Last year there was only one new conflict serious enough (over 1,000 deaths) to be noted - the war in northern Uganda between the government and the Lord’s Resistance Army. This was far outweighed by the four wars that were wound up by negotiation, (at least for the time being). Two were in ex-Yugoslavia, in Bosnia and Croatia. In Angola, the UN-brokered peace finally took hold after 22 years of continuous warfare. The fourth was in Liberia where despite new fighting the implementation of the peace agreement remains on track.

There were also two conflicts that were settled by superior force of arms - the Indian government triumphed over the Sikh rebellion in the Punjab and the Myanmar government over the Mong Tai army.

The wars that did continue their course through 1996 experienced no dramatic signs of escalation. In most of the ongoing conflicts the intensity waned even in the most serious - in Afghanistan, Algeria, Chechnya, Sri Lanka, Sudan and Turkey.

The other major conflicts were all of low intensity - Bangladesh, Guatemala, East Timor, Iran, Iraq and the Philippines. In fact there was only one conflict in the world last year that could be realistically described as potentially unsettling to the world at large - that of Israel and the Palestinians. Even here it is difficult to make a case that the conflict is a military threat to any outsiders, much less Russia and the major western powers who nevertheless continue to maintain large and expensive military establishments, left over from another era.

Last year was an historic watershed. It witnessed the end of the post-Cold War period. Those conflicts where Cold War superpower involvement had been greatest - in Southern Africa, Central and South America - were finally wound up. And the conflicts emanating from the breakup of the Soviet Union and Yugoslavia were at last contained. Only the continuing civil war in Afghanistan is a left-over from this period.

The evidence appears conclusive that it was the Cold War that was the greatest single stirrer of conflict. With that out of the way it probably doesn’t much matter so much if the Clinton Administration still spends on defence at Cold War levels or Russian and American missiles stay nuclear armed in their silos. Since America and Russia are no longer engaged in proxy wars it doesn’t any more weigh on the rest of the world, only on the American and Russian taxpayers who should wake up and ask what it’s all for.

We are now living in a very different kind of world than humanity has long been used to and the question is can we keep it that way - can the momentum of declining conflicts be sustained?

Africa and an arc of instability around the Russian periphery remain the most troubled regions. But who can help them? The most single successful arbitrator of disputes, for all its setbacks in Somalia, Rwanda and ex-Yugoslavia, remains the UN.

These days, however, the Security Council remains shy of launching new initiatives. UN peacekeeping continues its dramatic decline and all the remaining large-scale UN operations are set to be terminated this year.

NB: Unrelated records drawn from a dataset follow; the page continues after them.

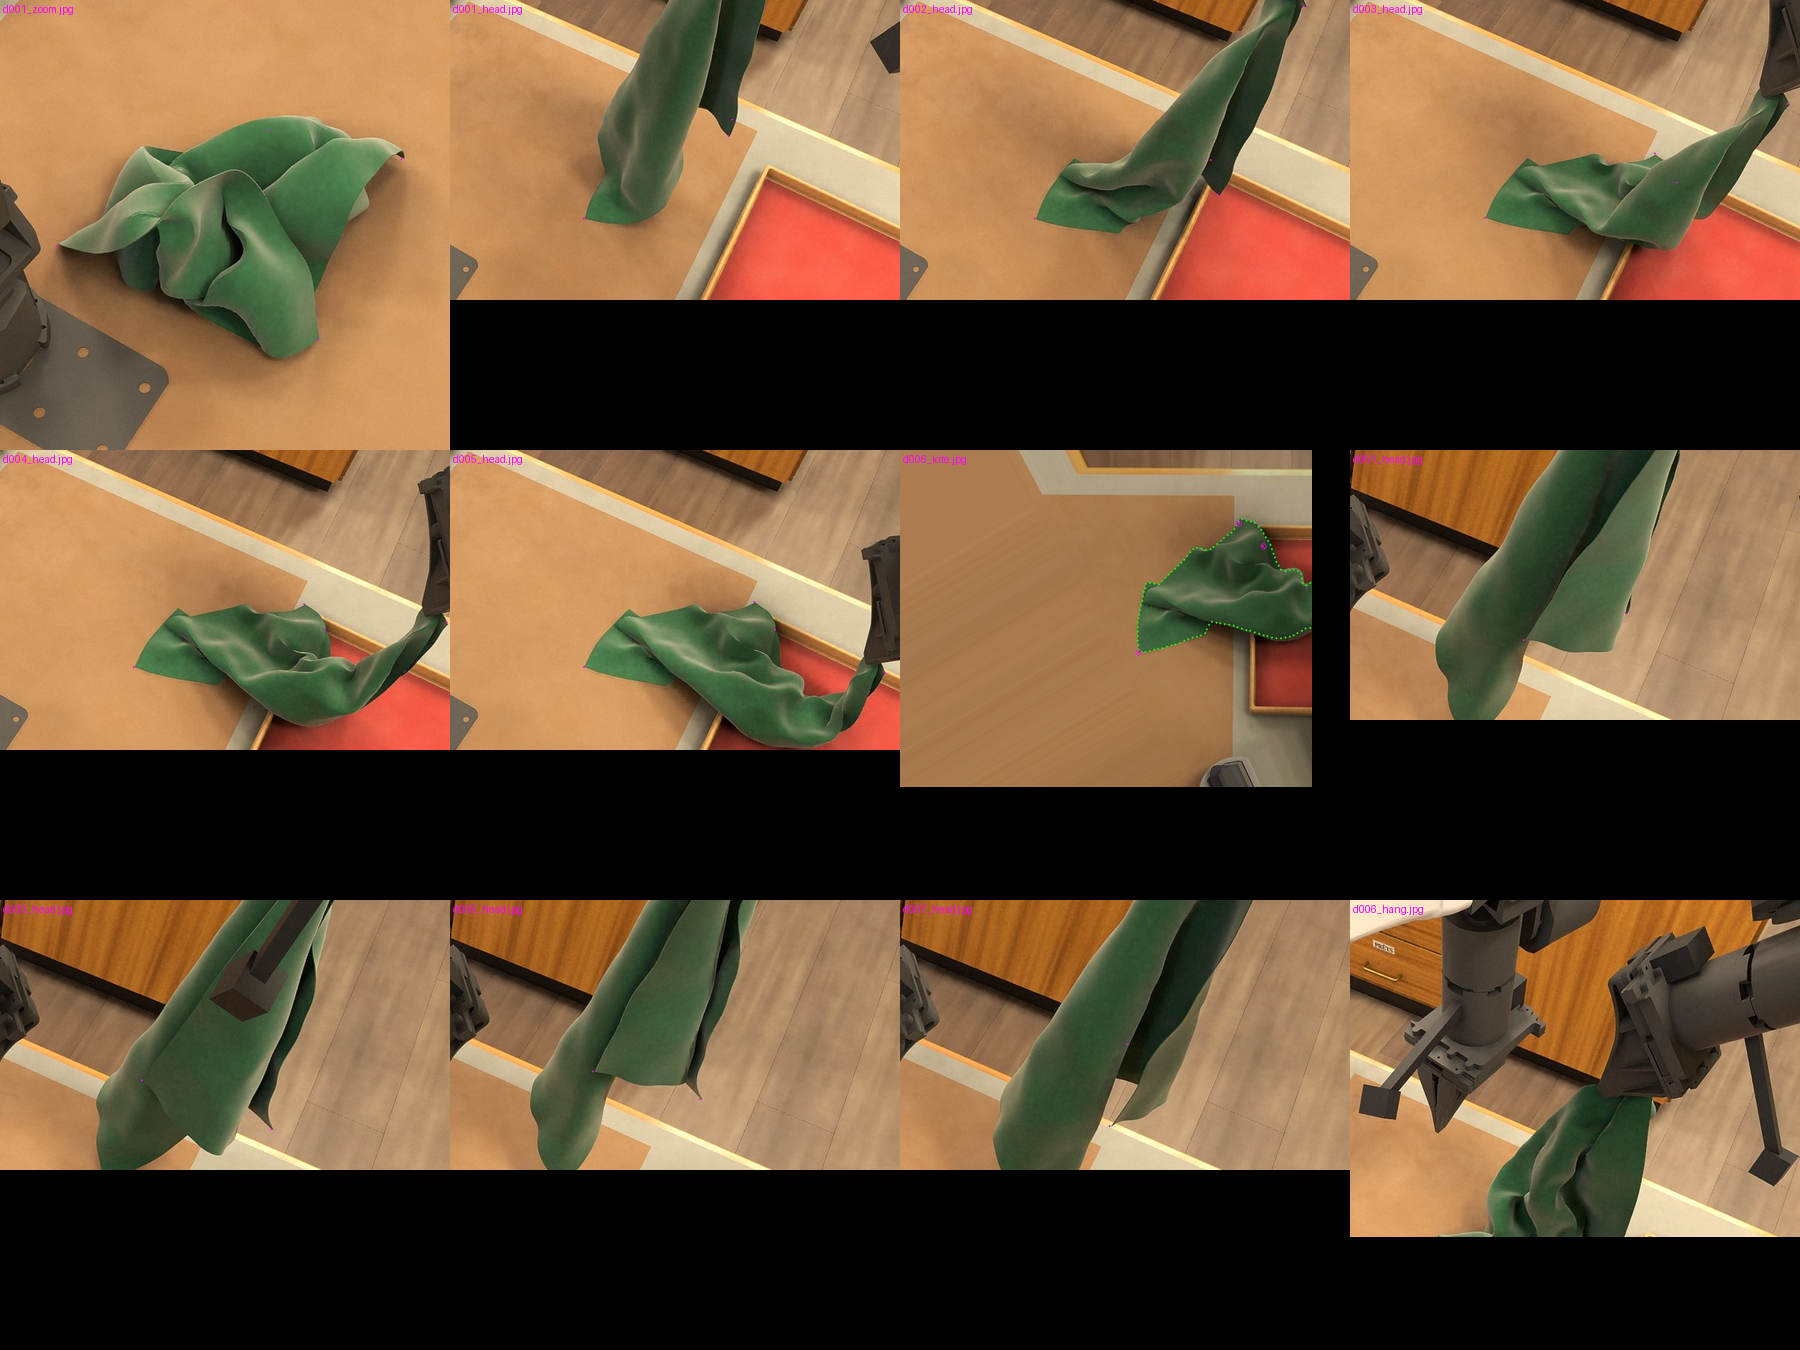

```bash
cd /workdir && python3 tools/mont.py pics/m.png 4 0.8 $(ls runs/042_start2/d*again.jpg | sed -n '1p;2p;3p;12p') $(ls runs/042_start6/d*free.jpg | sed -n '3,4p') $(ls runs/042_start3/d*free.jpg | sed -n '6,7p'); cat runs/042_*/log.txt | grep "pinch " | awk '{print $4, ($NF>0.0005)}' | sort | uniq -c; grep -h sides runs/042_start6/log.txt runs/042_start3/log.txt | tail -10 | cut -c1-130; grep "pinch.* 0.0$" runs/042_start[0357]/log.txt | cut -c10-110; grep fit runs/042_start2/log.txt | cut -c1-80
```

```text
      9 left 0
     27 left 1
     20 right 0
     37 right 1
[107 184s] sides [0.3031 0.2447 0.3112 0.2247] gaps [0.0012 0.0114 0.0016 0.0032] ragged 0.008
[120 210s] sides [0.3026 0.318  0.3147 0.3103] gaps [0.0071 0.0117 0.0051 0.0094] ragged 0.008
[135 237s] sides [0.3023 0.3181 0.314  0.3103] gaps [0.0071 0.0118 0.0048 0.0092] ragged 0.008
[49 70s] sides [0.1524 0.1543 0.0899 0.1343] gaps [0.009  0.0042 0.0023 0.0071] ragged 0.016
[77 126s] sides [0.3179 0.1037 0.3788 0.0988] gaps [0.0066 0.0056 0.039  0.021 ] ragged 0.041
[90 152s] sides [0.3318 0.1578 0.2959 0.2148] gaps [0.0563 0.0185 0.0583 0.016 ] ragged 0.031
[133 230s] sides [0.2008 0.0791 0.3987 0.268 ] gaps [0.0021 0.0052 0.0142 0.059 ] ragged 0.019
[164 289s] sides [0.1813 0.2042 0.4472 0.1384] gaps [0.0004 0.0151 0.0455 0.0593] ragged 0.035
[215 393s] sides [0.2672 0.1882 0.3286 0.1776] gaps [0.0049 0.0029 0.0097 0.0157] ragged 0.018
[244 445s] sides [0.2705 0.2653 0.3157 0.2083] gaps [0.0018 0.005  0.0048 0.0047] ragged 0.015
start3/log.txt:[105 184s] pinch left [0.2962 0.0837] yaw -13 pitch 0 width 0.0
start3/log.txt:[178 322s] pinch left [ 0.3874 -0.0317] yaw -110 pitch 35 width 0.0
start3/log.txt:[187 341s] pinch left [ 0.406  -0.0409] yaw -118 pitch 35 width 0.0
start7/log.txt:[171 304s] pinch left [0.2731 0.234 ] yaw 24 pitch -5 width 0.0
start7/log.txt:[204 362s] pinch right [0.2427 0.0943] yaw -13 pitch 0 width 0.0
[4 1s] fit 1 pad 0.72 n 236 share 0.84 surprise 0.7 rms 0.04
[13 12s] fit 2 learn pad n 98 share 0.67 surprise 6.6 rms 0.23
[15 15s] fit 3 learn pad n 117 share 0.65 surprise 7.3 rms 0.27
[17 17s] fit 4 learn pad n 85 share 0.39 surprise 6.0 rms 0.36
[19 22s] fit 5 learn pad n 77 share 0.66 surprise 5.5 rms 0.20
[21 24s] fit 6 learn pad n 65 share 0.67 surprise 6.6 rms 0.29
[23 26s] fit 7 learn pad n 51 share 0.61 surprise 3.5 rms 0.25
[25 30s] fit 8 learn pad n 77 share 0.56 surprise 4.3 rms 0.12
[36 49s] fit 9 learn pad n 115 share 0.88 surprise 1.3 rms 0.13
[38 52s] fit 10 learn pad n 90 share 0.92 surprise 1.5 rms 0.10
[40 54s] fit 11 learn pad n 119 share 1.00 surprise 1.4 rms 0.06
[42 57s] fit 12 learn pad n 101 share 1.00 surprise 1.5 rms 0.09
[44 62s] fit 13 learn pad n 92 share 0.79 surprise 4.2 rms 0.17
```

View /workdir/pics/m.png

Yet, even though it is a truism to say it, peace must be struggled for continuously. A small band of UN enthusiasts, determined and skilled diplomats and, increasingly, voluntary organisations continue their unremarked upon good works of arbitration and interposition. No other generation in humankind’s history has been so close to a world-wide peace.

Are we going to go for the final push or are we not? Why on earth at just this moment are we losing our nerve?